Abdülhâlık Gucdüvânî Hazretleri’nin Sohbeti

Abdülhâlık Gucdüvânî (k.s.) nasıl sohbet ederdi? Abdülhâlık Gucdüvânî Hazretleri’nin sohbetini yazımızda okuyabilirsiniz.

Abdülhâlık Gucdüvânî -rahmetullâhi aleyh- şöyle sohbet vermişti:

ARKADAŞLARIN DERVİŞ, DOSTUN HAK OLSUN

Dâima dinin emir ve yasaklarına uymak, ayağı şerîat ve istikâmet seccadesine koymak, azîmet ve sünnet ile amel etmek, ruhsat ve bid’atlardan kaçınmak gerekir. Rasûlullah sallâllâhu aleyhi ve sellem Efendimiz’in sözlerini rehber edinmek, hadis ve sahâbe sözlerini öğrenmek gerekir.

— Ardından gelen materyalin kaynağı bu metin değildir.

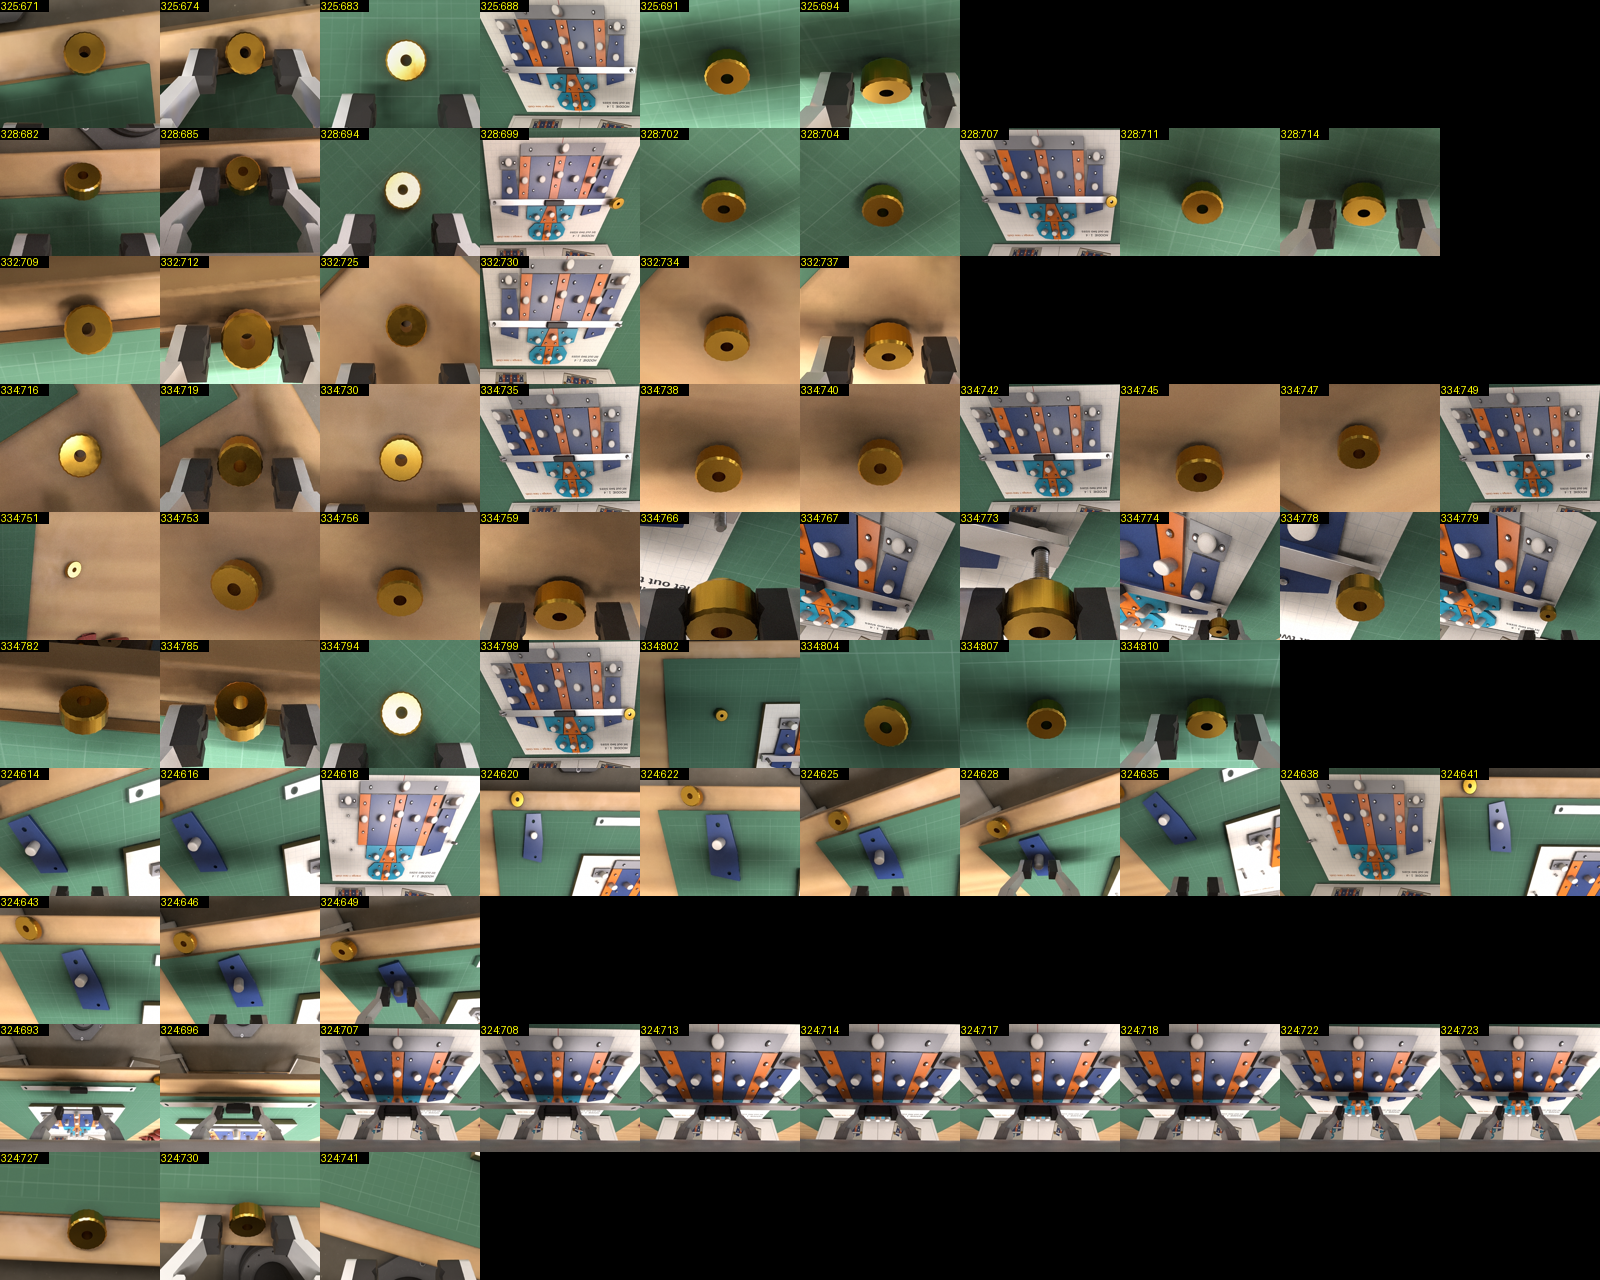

Burada kastedilen ruhsatlar; mestler üzerine meshetmek, yolculukta namazı kısaltmak gibi Cenâb-ı Hakk’ın kullarına kolaylık için koyduğu şer’î hükümler değildir. Zîra Efendimiz sallâllâhu aleyhi ve sellem şöyle buyurmuşlardır: “Allah Teâlâ, yasak ettiği şeylerin yapılmasından hoşlanmadığı gibi, verdiği ruhsatların kullanılmasını da sever.” (Ahmed, II, 108)

Burada uzak durulması tavsiye edilen ruhsatlar; kendini mubah olan lezzetlere kaptırmak, gülme ve mizah hususunda aşırıya kaçmak, gaflete dalmak, devamlı tok durmak gibi şeylerdir.

Gâfil insanlarla sohbet etmekten, aslandan kaçar gibi kaç!

Bil ki, yolun başı tevbedir. Tevbenin mânâsı, Allâh’ın râzı olmayacağı her türlü söz ve fiilden el çekmektir.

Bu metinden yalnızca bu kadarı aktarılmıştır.